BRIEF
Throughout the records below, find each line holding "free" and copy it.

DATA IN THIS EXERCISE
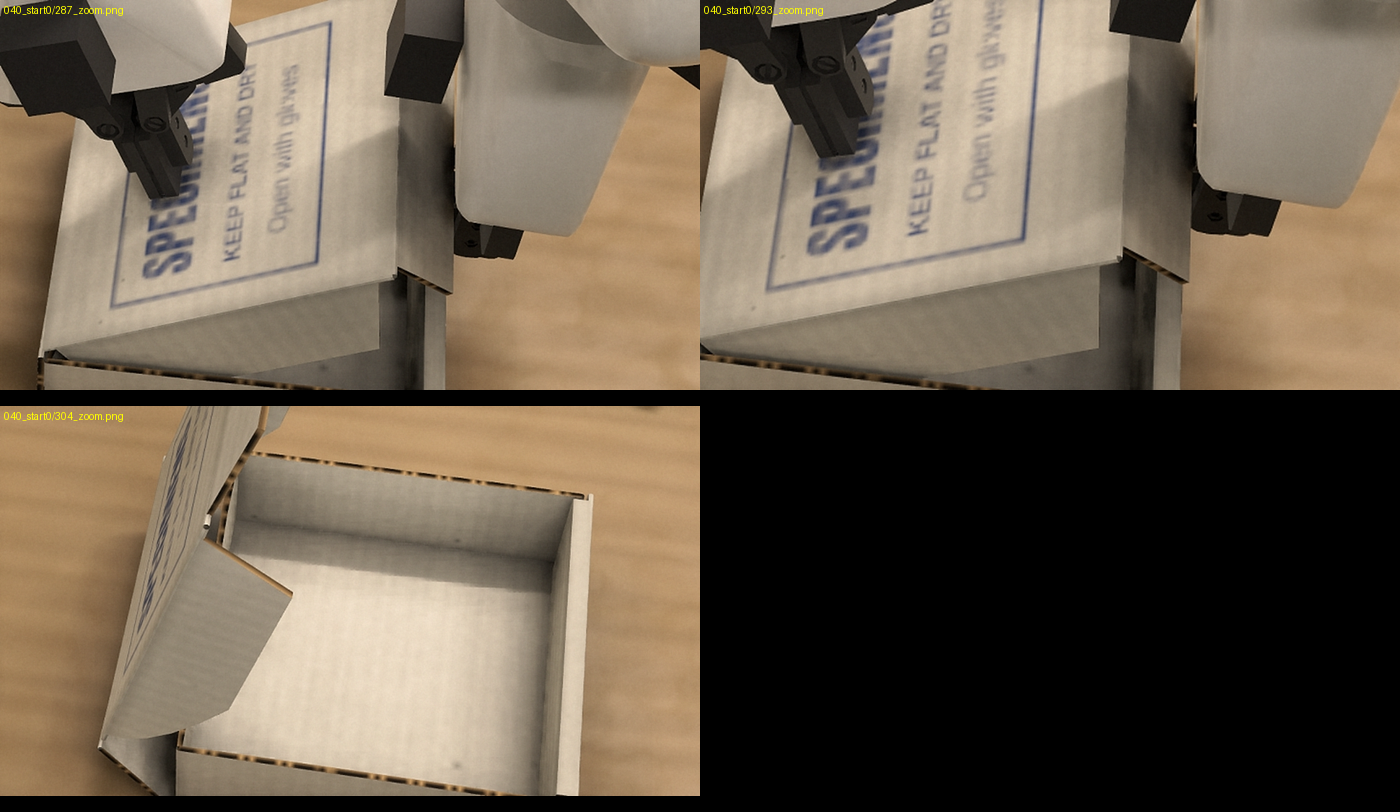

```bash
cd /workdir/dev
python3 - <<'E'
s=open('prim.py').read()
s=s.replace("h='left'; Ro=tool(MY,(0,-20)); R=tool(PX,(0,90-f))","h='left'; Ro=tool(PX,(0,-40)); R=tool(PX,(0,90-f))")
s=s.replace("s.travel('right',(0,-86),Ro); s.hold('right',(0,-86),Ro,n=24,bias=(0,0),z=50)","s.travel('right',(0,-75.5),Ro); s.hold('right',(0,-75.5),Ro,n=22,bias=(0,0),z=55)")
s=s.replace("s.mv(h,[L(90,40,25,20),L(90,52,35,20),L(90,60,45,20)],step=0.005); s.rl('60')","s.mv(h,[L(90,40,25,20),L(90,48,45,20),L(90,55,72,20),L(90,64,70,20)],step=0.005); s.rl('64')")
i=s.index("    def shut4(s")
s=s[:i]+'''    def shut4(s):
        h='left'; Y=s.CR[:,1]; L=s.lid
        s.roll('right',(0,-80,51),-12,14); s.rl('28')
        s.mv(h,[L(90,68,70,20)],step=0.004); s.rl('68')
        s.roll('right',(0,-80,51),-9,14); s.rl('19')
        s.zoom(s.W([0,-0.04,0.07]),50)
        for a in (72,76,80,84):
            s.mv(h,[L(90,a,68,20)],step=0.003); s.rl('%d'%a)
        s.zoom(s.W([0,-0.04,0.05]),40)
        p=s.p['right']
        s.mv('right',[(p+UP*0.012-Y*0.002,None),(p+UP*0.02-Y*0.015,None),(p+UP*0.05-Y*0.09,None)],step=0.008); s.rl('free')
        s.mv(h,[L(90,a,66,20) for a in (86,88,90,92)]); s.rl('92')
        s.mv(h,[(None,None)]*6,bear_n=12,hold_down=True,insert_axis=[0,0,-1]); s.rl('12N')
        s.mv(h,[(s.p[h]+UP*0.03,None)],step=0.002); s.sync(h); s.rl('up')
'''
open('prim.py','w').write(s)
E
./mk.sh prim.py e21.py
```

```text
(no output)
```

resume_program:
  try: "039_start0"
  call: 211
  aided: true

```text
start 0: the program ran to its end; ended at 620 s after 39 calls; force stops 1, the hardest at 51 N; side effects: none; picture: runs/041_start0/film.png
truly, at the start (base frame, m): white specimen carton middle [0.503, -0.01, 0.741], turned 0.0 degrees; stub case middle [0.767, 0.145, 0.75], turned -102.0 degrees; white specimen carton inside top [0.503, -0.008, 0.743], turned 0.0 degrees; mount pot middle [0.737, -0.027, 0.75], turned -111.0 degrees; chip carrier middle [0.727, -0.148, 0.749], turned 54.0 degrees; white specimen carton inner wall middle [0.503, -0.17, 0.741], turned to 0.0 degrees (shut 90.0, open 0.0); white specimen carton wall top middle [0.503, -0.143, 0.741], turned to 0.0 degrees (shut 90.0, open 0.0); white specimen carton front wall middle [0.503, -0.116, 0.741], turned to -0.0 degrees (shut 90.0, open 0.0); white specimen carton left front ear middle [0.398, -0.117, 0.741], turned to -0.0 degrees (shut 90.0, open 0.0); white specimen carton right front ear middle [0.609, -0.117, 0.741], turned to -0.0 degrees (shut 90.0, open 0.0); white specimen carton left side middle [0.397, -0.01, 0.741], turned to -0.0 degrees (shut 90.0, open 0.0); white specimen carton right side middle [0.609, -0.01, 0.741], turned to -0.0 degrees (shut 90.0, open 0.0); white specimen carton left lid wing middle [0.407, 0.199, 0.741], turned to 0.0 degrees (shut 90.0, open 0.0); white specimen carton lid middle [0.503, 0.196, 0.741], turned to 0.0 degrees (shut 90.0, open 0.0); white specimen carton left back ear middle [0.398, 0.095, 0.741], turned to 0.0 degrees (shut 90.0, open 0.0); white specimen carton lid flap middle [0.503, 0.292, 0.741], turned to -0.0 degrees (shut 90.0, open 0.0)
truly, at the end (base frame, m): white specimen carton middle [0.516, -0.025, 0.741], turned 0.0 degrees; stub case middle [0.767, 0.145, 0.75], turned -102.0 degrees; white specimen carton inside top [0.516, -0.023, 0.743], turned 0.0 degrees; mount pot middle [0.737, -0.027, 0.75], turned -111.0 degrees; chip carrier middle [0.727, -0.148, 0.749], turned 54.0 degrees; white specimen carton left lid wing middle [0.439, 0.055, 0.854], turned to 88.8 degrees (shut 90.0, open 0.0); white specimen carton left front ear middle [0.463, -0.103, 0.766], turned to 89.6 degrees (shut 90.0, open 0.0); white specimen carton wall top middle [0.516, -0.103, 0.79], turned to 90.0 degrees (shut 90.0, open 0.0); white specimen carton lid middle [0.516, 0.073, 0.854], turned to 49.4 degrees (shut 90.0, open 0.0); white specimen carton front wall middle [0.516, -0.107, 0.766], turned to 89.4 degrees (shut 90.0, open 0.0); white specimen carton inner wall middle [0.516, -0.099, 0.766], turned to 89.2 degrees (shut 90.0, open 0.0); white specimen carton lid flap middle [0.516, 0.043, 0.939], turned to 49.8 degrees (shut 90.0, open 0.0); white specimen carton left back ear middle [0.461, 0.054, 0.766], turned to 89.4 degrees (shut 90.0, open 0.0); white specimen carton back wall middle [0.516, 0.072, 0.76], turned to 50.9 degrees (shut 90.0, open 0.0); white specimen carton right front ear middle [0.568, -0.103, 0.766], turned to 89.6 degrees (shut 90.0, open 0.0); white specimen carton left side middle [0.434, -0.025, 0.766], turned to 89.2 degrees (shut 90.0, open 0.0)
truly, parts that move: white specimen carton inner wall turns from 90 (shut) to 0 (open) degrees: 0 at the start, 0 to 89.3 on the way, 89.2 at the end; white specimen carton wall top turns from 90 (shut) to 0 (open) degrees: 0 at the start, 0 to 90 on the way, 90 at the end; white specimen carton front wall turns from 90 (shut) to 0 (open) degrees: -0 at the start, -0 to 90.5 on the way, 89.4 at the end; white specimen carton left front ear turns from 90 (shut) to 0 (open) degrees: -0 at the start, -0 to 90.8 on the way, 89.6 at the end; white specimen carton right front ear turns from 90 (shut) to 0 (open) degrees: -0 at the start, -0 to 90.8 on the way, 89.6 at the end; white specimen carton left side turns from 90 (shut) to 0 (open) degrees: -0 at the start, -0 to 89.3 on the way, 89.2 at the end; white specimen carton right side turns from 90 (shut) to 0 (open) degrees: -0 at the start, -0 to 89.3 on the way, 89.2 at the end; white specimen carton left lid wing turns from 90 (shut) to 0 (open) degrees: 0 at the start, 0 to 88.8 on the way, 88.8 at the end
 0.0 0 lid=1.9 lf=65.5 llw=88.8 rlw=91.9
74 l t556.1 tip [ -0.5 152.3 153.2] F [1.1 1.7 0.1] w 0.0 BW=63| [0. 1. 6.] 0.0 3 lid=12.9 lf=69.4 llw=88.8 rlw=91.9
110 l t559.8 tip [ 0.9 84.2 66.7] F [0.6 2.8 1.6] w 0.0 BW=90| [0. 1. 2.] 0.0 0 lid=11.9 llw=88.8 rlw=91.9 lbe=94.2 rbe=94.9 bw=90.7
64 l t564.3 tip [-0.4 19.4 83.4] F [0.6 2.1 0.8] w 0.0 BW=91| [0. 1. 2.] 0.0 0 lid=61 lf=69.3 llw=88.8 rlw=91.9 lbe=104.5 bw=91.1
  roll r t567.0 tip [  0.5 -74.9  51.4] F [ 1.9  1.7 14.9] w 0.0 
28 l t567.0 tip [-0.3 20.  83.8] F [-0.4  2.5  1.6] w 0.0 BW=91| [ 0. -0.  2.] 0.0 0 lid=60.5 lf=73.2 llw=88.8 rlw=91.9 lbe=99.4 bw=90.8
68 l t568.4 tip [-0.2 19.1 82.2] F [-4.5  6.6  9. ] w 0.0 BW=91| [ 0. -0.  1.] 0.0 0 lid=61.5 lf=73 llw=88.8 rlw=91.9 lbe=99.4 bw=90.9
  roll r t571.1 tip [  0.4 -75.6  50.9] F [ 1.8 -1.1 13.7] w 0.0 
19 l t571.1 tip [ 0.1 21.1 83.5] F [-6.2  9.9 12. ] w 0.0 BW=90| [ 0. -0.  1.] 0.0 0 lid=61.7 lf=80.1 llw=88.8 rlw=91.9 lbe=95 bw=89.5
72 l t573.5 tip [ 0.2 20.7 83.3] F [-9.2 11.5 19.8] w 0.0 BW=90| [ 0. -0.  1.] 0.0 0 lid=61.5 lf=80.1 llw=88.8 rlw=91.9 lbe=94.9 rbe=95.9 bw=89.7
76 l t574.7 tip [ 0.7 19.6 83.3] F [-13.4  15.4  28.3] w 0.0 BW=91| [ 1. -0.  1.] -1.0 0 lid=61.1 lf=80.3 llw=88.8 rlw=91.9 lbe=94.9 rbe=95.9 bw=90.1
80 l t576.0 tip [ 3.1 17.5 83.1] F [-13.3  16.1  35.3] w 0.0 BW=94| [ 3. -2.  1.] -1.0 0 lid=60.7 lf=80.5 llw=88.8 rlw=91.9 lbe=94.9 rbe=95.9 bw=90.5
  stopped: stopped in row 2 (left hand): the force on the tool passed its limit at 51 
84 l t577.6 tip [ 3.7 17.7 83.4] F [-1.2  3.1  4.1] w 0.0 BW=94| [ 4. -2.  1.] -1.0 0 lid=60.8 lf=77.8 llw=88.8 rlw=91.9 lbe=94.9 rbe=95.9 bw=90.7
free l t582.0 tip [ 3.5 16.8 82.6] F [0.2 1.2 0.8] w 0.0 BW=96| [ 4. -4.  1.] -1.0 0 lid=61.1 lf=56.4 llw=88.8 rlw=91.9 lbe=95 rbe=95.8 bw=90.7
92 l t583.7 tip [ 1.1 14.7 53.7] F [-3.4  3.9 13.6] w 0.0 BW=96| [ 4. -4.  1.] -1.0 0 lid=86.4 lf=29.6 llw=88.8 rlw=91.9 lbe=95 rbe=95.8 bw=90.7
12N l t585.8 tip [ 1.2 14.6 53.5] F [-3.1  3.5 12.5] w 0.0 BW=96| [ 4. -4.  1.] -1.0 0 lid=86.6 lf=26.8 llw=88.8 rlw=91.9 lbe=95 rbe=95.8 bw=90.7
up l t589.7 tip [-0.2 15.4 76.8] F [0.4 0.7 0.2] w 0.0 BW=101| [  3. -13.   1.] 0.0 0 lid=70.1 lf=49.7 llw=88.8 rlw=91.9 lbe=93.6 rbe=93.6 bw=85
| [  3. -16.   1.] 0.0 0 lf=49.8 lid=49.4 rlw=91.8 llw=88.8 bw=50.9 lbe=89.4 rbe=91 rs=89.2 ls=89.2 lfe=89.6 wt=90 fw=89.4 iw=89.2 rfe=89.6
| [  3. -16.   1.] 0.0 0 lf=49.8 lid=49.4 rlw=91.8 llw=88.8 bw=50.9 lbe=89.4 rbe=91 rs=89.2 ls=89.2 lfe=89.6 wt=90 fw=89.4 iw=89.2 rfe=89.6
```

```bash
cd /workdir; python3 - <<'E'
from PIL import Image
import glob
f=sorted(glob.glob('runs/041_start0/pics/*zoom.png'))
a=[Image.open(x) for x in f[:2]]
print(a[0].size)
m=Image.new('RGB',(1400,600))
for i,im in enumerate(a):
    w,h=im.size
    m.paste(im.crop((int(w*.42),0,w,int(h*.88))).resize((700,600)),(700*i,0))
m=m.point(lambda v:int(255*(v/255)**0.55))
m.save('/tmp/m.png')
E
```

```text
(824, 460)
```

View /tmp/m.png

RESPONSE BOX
        s.mv('right',[(p+UP*0.012-Y*0.002,None),(p+UP*0.02-Y*0.015,None),(p+UP*0.05-Y*0.09,None)],step=0.008); s.rl('free')
free l t582.0 tip [ 3.5 16.8 82.6] F [0.2 1.2 0.8] w 0.0 BW=96| [ 4. -4.  1.] -1.0 0 lid=61.1 lf=56.4 llw=88.8 rlw=91.9 lbe=95 rbe=95.8 bw=90.7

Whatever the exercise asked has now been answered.